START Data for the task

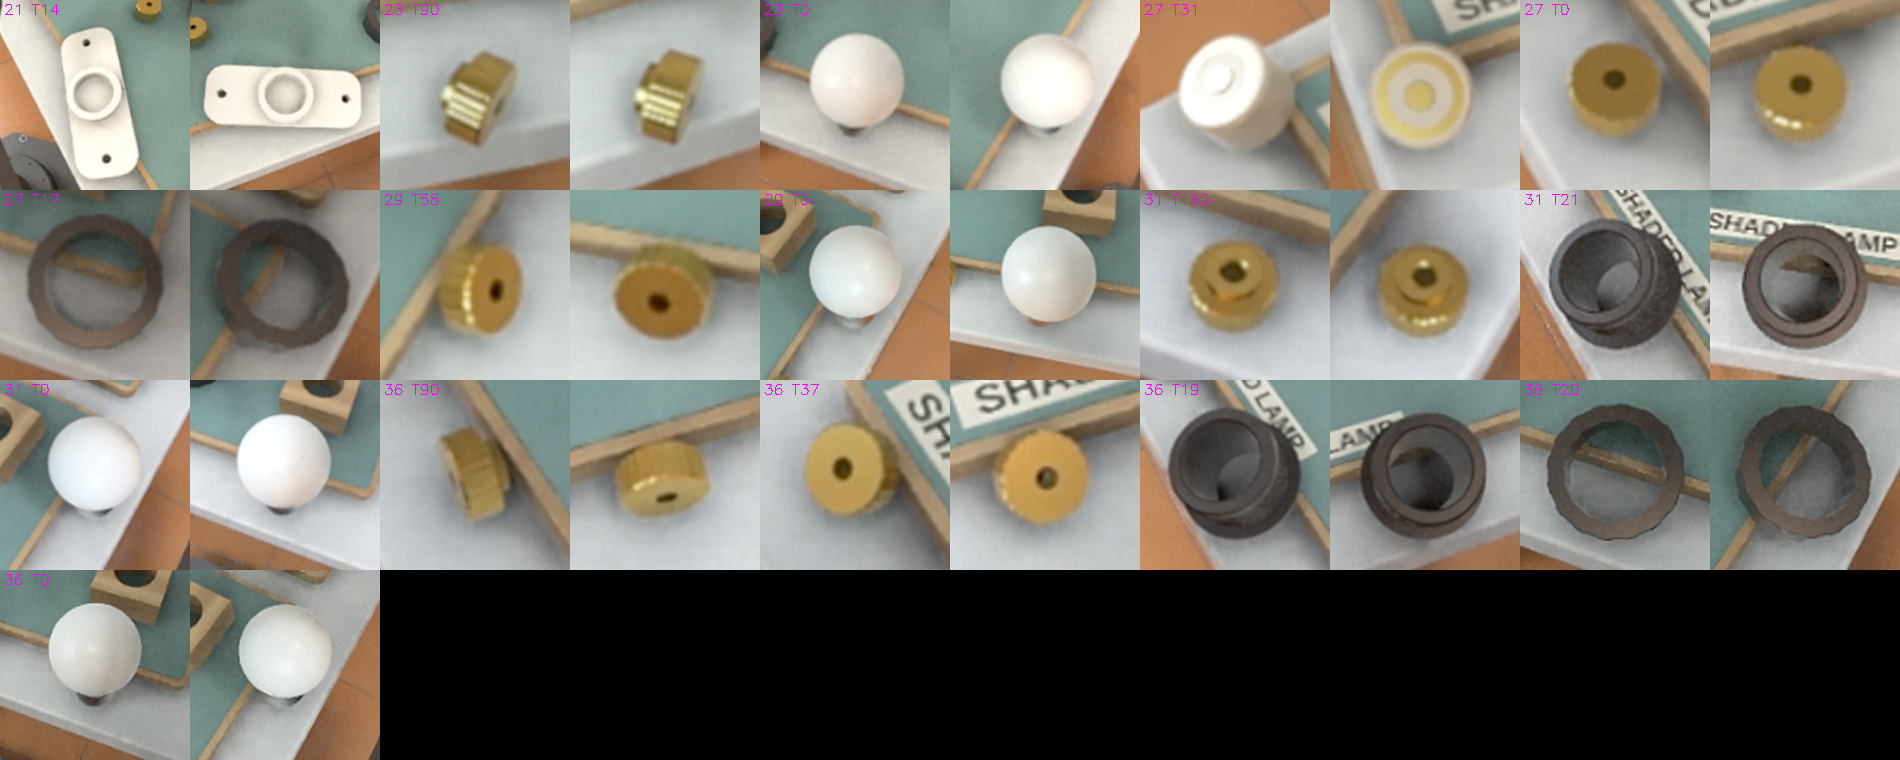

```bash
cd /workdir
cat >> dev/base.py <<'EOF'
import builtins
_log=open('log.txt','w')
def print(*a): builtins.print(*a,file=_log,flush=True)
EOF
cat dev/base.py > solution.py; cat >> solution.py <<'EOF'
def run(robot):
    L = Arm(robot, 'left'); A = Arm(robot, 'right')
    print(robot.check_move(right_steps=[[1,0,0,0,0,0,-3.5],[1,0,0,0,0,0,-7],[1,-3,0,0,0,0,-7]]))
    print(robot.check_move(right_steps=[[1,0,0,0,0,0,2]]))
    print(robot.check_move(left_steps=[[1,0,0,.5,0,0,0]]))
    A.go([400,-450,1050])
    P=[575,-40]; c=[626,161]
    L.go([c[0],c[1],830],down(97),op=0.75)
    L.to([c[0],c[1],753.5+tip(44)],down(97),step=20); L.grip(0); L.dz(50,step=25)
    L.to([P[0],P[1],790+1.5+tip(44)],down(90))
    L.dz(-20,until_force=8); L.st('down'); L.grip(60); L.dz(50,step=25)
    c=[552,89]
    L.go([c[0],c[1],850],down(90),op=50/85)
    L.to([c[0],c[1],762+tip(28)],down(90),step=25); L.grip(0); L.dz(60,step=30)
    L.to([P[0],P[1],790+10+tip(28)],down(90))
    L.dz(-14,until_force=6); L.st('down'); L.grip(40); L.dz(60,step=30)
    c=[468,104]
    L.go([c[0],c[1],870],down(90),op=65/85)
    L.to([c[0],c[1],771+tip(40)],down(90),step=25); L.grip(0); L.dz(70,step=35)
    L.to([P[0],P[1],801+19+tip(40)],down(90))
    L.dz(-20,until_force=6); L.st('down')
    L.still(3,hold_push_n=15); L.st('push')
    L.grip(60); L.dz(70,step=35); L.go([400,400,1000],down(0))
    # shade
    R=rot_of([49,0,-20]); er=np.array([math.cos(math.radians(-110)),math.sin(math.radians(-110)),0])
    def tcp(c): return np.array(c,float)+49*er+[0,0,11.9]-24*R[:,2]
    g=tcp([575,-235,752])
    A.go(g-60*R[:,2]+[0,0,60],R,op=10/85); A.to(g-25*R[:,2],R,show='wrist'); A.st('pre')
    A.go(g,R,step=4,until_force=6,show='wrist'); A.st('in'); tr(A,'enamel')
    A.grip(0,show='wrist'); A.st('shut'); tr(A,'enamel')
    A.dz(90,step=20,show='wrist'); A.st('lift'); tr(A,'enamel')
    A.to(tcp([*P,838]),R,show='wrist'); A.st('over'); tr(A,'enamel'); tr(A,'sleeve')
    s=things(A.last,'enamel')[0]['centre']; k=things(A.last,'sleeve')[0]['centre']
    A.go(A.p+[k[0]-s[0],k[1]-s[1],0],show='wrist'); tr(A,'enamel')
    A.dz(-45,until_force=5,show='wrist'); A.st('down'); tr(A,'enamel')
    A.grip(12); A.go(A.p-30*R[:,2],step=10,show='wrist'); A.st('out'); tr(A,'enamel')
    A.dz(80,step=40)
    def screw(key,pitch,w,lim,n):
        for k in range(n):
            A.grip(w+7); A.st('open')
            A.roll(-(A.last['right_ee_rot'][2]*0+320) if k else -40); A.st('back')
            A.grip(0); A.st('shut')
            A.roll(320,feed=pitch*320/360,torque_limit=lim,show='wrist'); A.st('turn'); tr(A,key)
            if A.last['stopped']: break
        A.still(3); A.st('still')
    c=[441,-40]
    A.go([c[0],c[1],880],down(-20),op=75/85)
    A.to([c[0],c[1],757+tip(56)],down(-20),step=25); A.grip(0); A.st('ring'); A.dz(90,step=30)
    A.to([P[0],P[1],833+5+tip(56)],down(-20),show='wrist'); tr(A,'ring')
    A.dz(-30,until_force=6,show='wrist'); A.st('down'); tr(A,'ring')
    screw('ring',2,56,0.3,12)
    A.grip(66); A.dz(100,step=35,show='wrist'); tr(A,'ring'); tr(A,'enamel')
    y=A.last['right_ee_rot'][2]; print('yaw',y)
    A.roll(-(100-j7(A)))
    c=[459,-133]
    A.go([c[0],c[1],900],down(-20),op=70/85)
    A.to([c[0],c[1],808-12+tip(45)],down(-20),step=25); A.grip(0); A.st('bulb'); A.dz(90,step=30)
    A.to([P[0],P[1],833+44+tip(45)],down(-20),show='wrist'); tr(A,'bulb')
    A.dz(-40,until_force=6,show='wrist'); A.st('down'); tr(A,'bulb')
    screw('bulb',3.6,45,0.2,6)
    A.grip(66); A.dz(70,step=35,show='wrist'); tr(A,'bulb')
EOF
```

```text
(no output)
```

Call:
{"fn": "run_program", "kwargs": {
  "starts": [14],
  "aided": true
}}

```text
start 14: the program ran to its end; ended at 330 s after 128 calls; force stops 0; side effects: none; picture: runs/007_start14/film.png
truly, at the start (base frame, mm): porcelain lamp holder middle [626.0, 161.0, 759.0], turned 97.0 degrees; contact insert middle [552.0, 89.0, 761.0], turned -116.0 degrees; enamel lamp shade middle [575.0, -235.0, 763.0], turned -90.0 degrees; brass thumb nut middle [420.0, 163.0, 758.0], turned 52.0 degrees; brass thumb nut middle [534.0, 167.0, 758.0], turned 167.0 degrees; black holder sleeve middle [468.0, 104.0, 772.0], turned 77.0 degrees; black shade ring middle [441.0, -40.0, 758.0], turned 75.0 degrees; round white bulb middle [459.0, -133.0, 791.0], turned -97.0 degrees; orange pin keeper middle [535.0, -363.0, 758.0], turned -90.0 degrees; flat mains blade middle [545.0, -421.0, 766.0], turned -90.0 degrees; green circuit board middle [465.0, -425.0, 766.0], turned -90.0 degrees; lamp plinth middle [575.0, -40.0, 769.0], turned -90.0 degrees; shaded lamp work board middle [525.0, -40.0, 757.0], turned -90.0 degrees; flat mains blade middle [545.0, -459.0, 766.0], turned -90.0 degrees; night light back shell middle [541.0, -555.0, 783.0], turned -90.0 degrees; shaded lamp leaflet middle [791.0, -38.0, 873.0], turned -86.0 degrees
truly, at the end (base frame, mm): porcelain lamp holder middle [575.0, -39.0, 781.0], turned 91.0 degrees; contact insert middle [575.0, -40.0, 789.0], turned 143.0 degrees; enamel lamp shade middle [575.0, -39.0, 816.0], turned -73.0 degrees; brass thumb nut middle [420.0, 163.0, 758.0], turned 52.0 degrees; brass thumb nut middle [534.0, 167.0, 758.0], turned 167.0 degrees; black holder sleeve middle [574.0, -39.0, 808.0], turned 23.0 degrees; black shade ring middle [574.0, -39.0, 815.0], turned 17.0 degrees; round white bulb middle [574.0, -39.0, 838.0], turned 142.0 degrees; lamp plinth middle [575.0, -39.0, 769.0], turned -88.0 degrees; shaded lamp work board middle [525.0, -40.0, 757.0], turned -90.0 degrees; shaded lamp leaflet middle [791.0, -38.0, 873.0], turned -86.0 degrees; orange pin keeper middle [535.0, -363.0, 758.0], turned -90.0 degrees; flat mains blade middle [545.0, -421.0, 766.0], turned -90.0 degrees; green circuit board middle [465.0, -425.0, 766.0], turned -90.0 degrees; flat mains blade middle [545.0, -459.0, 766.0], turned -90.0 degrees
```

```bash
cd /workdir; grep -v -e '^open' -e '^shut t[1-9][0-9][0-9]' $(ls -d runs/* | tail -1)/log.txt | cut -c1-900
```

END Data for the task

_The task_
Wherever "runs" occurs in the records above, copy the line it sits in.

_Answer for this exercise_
start 14: the program ran to its end; ended at 330 s after 128 calls; force stops 0; side effects: none; picture: runs/007_start14/film.png
cd /workdir; grep -v -e '^open' -e '^shut t[1-9][0-9][0-9]' $(ls -d runs/* | tail -1)/log.txt | cut -c1-900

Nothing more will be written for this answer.